DeSoto Housing Shows Promise
The estimated percentage drop this year is far less than between 2007 and 2008, when officials issued 64.1 percent fewer single-family building permits. Don Berge, president of MarketGraphics Research Group, recently spoke to the the Home Builders Association of North Mississippi about the health of the housing market.
He told the assembled members that the inventory of houses has dropped in the Memphis Metro Area and that will provide builders an opportunity to fill a demand -- just as soon as consumer confidence rallies. "I'm optimistic about it and I think we're at the point it's going to start rising," he said of the market.
Donnie Chambliss, president of Home Builders group, said the housing market started to see improvement this past summer because of the federal home buyers tax credit implemented early this year and recently extended through April.

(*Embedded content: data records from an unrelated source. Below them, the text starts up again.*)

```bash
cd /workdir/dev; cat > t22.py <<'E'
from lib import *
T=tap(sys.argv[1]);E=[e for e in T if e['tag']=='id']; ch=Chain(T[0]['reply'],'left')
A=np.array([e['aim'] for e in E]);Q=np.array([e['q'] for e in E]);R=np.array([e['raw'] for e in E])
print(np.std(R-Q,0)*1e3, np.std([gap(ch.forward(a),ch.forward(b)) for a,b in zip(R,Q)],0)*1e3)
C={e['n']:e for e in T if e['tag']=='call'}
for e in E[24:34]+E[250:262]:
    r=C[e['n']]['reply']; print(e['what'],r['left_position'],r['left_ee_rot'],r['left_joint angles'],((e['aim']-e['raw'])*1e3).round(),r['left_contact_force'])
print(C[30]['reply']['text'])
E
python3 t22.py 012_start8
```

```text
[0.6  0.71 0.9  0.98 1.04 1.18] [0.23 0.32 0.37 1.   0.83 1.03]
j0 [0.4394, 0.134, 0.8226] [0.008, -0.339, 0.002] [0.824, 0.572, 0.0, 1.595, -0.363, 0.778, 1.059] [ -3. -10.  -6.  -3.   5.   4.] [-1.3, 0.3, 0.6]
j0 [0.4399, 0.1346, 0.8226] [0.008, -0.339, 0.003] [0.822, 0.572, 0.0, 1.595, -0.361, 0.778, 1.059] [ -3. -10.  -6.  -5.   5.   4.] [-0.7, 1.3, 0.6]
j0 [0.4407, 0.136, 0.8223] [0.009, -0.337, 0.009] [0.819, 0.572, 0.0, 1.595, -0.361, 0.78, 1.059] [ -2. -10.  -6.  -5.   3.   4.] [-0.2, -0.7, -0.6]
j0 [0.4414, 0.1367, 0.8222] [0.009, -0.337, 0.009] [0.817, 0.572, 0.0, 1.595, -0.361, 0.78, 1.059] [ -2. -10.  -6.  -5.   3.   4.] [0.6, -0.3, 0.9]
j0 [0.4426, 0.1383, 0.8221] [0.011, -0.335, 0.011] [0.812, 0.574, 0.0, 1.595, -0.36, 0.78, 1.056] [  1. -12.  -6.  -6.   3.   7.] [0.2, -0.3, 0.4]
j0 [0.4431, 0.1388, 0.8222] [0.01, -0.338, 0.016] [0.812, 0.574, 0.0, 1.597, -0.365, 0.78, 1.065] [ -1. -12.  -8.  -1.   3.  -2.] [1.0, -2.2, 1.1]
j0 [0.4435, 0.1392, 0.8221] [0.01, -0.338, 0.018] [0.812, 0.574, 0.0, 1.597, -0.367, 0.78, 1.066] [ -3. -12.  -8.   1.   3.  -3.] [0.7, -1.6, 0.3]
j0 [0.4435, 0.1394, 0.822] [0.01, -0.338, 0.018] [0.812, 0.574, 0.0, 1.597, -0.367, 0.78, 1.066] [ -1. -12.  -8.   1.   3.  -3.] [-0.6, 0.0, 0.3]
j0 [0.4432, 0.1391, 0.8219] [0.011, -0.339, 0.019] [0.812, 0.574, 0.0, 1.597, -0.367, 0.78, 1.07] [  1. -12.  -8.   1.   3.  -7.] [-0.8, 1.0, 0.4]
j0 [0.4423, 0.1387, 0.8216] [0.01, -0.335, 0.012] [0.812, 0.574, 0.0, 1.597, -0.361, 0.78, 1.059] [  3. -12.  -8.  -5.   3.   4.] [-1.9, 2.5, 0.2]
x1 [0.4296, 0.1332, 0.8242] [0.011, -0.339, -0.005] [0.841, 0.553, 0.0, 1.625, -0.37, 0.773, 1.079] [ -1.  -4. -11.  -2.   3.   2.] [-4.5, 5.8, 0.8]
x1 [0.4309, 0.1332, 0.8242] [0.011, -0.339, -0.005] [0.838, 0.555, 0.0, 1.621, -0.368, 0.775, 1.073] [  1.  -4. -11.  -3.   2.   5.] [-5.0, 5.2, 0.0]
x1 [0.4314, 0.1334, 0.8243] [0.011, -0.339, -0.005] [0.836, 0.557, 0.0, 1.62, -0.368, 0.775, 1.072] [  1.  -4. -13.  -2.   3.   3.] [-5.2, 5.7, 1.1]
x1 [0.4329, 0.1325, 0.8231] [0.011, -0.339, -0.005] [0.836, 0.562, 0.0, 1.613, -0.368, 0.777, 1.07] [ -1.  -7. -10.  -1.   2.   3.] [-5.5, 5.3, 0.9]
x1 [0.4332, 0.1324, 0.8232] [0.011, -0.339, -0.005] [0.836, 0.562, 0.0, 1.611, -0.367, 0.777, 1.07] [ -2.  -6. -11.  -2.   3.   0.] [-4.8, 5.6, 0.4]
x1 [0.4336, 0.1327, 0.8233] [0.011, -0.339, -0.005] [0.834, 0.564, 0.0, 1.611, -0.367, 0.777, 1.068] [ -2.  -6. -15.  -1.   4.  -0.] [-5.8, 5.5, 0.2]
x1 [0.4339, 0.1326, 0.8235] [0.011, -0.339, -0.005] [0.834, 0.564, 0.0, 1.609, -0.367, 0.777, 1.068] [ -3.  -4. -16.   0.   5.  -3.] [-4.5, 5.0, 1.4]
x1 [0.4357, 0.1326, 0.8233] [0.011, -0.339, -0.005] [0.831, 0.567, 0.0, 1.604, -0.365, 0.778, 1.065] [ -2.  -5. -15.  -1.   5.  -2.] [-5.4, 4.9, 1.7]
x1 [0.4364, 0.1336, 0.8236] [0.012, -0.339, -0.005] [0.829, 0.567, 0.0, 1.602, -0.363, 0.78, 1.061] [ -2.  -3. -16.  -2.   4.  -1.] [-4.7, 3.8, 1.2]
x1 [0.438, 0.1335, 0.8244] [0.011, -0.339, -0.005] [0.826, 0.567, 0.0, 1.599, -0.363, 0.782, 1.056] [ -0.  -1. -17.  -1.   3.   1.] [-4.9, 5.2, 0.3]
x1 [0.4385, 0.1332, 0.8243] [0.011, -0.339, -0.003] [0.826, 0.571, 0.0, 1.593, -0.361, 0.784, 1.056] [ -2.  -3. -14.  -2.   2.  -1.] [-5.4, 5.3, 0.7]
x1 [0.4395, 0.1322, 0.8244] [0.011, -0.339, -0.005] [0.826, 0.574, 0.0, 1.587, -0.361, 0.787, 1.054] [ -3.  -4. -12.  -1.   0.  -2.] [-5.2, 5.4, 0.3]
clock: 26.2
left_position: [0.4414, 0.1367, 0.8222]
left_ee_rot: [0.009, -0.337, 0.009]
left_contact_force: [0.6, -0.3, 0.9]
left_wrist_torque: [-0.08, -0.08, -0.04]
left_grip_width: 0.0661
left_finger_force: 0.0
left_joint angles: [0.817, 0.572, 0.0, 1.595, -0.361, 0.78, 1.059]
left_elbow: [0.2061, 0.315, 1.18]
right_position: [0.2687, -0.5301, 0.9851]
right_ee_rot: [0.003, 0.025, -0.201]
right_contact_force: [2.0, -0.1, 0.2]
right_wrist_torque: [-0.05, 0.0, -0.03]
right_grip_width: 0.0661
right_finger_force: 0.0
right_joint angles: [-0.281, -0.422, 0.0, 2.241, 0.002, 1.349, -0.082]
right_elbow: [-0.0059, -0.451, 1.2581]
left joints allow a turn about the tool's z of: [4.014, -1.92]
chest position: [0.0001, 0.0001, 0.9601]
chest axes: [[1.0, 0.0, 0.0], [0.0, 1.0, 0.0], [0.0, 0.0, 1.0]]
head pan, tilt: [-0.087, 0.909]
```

First-time buyers get an $8,000 credit, and home buyers who have lived in their home at least five years can qualify for a $6,500 credit. According to the IRS, about 1.4 million people applied for the credit through August.
Chambliss believes DeSoto County builders, particularly those in business here a long time, have weathered the slowdown well.
"Our builders are still building. It's a credit to them and to where we are," Chambliss said.
The county planner has praised DeSoto's performance during the economic storm, too, saying it fared better than many communities and was coming from a phenomenal high in housing construction.
The rising month-by-month numbers are "healthy and solid growth, I think," McDougal said.